When she apologized for shooting me, I believed her.
I believed that she had to make a choice, but the bitter truth is that she’ll never choose me over her family.
It’s probably unfair for me to make her do that, but I wanted her to pick me like she picked her brother that time.
I wanted it to be me.
I just never thought that my fixation and my plan to bring us close would push us further apart. I never thought I’d rob her of light and leave her as this broken person.
She looks nothing like my Annika.
There’s no trace of her cheerfulness, the constant mischievousness and innocence in her eyes, or the energy that bubbles from her pores.
She might have physically shot me, but I killed her.
And there’s only one way to bring her back to life.
Even if it means sacrificing my own in return.
“Okay,” I whisper.
Her brows crease. “Okay?”
“I’ll take you home.”
“You…you will?”
“Have I ever lied to you?”
She shakes her head frantically, some of the light seeping back to her eyes. Slowly but steadily.
Fuck.
The knowledge that I nearly broke her spirit makes me want to shoot myself and, this time, never wake up.
That would be better than hearing the sound of my crumbling insides or witnessing her live without me.
It’d fucking rip me apart.
“Now, come down from the edge.” I offer her my hand, but she stares at it suspiciously.
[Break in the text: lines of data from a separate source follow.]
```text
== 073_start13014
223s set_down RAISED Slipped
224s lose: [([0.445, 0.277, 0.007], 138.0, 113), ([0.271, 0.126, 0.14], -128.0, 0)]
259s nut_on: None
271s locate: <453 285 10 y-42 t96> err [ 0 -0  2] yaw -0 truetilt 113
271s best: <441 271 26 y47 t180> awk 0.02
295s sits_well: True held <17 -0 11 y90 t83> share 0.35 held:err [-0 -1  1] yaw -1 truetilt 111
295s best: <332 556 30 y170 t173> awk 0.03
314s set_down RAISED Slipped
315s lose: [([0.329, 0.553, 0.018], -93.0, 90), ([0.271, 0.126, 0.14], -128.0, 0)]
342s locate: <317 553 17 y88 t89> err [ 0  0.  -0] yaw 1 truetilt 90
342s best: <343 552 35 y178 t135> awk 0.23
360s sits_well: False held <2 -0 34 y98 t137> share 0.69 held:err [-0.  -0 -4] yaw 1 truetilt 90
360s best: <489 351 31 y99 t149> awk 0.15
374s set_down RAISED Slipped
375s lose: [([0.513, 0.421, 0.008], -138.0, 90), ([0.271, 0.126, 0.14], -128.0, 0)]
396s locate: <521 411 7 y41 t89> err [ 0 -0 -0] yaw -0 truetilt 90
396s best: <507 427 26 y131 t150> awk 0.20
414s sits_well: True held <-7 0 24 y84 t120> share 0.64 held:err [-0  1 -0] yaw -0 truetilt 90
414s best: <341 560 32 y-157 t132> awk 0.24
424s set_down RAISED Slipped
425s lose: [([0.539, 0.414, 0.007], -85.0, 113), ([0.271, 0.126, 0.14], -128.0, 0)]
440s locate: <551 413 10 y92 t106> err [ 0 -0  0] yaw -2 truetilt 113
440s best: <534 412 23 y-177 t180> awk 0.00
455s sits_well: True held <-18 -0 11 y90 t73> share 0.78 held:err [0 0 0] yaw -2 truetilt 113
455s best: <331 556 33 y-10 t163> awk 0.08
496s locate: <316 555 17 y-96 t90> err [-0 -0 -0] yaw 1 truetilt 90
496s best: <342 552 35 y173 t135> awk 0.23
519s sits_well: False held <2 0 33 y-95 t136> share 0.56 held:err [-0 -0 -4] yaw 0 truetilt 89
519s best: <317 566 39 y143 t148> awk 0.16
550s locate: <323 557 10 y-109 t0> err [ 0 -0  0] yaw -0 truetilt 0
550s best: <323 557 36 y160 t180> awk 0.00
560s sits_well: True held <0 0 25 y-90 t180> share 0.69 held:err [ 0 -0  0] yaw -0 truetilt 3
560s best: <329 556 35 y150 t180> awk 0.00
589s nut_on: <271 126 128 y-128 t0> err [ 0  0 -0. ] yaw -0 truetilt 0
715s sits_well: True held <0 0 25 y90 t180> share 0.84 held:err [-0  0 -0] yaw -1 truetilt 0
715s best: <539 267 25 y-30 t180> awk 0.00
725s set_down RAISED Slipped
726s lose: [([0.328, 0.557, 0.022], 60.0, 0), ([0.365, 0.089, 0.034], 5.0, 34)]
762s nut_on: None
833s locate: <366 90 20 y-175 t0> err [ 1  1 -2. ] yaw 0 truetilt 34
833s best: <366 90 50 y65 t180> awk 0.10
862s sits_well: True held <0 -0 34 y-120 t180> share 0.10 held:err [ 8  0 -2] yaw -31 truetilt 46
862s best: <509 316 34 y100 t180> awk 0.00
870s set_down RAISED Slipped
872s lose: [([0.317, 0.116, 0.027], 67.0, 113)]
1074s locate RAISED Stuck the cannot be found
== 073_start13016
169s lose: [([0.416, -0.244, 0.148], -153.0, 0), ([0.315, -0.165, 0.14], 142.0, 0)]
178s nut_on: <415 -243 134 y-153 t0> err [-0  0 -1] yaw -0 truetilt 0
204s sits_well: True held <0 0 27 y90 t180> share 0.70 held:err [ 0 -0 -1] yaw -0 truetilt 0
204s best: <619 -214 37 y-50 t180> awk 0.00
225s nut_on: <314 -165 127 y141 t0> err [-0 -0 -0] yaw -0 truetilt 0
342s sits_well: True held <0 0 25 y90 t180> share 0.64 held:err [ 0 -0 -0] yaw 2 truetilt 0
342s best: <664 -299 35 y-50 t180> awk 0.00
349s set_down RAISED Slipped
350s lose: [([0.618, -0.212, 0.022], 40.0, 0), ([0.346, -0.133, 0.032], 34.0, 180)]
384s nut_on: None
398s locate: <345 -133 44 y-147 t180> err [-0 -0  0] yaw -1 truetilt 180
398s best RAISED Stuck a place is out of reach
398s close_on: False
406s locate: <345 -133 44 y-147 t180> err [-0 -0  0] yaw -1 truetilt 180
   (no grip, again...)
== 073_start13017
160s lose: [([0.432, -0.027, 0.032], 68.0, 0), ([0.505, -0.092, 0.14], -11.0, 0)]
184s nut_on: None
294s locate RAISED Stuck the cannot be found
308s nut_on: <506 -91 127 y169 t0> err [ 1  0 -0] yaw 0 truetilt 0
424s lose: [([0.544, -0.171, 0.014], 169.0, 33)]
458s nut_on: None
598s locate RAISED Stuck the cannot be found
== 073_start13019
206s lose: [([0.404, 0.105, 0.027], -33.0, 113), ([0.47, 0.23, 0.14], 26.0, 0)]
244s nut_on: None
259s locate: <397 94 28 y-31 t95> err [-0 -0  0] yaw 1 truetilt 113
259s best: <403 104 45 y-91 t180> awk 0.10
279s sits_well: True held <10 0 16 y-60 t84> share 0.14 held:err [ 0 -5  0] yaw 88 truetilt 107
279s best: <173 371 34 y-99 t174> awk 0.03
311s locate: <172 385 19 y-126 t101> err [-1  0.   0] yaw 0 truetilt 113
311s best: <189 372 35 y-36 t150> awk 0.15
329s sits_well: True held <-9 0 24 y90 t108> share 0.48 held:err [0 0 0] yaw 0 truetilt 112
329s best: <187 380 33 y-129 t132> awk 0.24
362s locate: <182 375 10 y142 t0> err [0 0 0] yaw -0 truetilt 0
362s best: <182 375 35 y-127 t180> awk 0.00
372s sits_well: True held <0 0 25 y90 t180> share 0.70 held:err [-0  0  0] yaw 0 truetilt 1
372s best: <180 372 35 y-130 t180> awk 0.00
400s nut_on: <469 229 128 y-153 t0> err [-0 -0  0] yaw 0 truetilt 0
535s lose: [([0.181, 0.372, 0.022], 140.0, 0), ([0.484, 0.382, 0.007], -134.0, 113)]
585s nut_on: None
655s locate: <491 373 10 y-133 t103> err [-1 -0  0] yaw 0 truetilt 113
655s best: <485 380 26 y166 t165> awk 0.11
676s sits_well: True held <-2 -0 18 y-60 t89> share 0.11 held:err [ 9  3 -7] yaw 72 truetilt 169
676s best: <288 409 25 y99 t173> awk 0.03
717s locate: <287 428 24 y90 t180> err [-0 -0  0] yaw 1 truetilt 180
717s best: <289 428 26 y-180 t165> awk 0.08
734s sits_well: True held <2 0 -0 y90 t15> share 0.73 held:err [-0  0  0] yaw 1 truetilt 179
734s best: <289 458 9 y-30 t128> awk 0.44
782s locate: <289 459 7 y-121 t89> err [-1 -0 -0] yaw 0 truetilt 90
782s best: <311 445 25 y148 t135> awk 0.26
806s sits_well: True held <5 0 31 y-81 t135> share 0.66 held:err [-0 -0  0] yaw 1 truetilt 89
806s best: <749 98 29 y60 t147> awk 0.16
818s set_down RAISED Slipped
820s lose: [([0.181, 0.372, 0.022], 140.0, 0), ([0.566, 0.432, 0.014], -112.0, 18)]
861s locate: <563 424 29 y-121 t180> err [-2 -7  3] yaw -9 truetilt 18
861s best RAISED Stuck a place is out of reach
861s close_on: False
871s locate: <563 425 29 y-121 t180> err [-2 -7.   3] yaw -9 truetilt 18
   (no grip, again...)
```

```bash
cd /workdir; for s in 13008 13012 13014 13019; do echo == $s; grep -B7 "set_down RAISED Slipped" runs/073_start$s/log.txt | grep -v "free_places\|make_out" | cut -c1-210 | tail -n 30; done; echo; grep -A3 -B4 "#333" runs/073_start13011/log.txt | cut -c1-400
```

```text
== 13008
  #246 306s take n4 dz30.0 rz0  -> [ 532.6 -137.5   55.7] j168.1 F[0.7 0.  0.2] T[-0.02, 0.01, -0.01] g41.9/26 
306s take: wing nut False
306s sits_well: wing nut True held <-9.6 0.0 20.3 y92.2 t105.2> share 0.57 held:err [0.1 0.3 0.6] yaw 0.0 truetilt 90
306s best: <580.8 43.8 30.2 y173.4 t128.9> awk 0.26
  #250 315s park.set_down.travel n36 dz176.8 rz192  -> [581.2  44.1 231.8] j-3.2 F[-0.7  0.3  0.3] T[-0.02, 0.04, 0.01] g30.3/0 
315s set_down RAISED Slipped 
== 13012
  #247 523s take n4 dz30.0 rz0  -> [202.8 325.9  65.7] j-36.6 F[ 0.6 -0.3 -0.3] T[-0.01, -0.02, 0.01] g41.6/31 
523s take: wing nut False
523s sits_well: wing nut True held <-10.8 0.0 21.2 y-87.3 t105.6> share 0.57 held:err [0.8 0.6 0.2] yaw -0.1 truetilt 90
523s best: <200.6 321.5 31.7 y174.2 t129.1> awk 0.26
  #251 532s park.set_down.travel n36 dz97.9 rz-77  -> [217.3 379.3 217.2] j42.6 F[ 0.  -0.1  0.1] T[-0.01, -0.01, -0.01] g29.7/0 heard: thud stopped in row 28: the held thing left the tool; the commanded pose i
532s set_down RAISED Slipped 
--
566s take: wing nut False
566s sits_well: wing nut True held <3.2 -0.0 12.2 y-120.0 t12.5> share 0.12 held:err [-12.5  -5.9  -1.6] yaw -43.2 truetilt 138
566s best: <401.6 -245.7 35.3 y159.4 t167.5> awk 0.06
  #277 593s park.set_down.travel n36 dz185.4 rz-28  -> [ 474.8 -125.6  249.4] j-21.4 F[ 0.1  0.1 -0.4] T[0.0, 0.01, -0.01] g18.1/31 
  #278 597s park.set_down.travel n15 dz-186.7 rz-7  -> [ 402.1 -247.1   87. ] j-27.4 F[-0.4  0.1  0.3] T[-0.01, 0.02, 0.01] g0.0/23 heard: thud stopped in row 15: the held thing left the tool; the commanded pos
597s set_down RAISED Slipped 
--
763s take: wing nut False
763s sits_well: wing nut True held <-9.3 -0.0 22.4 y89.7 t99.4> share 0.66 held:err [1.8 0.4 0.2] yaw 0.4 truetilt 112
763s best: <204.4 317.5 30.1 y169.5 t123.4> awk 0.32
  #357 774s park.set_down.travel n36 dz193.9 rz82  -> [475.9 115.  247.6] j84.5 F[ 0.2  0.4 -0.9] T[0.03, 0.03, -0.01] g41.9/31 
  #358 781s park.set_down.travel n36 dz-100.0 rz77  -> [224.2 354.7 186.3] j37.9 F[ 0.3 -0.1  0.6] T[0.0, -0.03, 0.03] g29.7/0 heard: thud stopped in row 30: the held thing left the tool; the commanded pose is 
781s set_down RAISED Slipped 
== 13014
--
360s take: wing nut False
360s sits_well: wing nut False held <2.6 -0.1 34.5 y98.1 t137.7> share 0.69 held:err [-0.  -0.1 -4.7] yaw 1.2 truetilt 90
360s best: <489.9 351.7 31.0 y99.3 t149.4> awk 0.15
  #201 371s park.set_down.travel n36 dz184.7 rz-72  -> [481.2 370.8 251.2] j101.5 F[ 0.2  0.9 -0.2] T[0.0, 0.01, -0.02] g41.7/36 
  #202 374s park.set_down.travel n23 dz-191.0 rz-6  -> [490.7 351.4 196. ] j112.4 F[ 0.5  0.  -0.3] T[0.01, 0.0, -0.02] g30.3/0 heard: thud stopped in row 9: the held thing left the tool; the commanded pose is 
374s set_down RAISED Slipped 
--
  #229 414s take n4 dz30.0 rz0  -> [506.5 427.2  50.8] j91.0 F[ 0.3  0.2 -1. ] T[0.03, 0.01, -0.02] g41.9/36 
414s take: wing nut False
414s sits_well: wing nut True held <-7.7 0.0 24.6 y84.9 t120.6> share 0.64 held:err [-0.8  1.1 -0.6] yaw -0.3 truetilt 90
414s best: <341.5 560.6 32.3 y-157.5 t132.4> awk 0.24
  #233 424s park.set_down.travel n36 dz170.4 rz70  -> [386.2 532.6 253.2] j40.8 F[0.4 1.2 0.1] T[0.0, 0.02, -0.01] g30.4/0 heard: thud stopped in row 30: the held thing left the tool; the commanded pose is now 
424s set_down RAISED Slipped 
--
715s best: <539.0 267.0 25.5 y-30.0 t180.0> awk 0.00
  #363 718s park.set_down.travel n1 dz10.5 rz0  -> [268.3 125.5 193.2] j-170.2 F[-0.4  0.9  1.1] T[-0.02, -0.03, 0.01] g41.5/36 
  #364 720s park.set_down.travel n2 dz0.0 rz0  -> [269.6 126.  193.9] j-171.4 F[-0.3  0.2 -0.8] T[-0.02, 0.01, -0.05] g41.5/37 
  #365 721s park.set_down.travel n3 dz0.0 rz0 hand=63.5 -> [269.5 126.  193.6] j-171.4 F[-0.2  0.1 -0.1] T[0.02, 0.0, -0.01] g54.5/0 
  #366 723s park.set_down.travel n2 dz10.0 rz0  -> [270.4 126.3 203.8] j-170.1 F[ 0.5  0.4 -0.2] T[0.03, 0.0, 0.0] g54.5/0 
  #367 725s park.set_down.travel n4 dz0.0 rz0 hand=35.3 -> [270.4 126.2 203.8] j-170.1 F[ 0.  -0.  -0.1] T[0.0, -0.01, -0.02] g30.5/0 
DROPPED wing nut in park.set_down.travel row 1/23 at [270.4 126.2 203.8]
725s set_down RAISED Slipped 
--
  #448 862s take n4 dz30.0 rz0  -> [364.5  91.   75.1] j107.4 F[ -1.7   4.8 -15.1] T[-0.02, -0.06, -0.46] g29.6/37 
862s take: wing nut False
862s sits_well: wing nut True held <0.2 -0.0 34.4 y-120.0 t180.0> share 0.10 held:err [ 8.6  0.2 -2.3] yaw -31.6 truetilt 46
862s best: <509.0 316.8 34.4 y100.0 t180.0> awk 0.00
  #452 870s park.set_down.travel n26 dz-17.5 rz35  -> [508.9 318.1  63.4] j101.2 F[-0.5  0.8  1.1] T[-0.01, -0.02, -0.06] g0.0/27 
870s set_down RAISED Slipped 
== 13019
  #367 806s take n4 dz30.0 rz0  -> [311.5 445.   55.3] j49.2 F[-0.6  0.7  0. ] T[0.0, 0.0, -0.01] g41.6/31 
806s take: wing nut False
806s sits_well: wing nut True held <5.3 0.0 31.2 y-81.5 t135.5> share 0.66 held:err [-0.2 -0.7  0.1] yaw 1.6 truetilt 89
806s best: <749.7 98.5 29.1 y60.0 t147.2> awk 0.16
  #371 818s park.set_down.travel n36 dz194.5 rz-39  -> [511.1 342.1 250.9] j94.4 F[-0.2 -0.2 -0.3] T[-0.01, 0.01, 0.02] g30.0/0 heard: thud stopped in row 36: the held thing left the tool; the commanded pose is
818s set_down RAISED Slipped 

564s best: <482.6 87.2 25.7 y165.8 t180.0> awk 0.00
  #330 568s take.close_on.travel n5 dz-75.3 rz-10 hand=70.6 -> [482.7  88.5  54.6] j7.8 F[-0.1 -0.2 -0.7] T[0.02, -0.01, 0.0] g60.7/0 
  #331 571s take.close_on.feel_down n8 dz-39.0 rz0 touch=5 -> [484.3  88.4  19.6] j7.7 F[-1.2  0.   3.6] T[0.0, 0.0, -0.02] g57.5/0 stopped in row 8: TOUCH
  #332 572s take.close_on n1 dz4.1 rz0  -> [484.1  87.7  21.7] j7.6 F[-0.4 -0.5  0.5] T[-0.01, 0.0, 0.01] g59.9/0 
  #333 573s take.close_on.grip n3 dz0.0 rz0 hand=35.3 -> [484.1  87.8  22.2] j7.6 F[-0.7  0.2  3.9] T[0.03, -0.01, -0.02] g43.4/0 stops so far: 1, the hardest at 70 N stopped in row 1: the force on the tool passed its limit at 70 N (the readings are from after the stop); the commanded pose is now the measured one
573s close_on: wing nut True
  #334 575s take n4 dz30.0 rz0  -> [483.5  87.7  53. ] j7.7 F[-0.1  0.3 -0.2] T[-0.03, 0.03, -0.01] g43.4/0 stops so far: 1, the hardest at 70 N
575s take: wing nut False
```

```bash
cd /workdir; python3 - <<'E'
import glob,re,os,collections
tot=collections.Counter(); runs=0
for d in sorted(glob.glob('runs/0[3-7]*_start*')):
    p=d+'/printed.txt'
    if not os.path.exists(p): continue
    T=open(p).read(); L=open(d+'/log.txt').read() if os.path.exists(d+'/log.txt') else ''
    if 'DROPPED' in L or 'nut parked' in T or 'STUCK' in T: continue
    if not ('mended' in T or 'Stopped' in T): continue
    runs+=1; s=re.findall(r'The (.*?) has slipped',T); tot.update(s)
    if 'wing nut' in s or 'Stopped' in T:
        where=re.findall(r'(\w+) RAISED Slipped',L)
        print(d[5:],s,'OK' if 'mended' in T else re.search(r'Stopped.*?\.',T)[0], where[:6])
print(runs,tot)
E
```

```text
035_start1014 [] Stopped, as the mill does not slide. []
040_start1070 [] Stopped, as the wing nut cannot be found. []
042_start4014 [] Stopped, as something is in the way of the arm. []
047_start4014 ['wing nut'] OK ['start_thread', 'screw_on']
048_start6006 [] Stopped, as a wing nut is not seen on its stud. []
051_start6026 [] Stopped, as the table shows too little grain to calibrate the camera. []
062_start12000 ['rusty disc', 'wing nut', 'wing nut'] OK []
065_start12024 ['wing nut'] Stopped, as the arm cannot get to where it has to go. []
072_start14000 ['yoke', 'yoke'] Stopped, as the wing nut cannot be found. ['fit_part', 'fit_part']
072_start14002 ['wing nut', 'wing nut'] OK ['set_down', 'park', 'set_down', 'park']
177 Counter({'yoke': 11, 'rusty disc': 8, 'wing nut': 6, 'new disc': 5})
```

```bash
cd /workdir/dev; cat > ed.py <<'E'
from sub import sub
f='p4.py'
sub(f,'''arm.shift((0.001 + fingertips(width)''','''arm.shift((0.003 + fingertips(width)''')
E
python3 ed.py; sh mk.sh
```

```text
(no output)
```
We remain like that for a moment, her gaze sliding from my face to my hand and back again.
“Annika.”
“Yeah?”
“It’s raining.”
“I know.”
“Dance with me.”
Her eyes widen, the blue and gray clashing for dominance. Despite her constant nagging about her hair and clothes, Annika loves when we dance in the rain. It brings out memories of our first date and kiss. Of the time I decided she’d become mine for good.
Her chin trembles and so does her voice. “But you don’t dance.”
“I do with you.”
“I don’t like the rain.”
“You do for me.” This time when I nod at my extended hand, she takes it.
I tug her so forcibly that she lands against my chest and her small palms fall on my shoulders. My hand grabs onto her waist and we sway slowly to the sound of the rain.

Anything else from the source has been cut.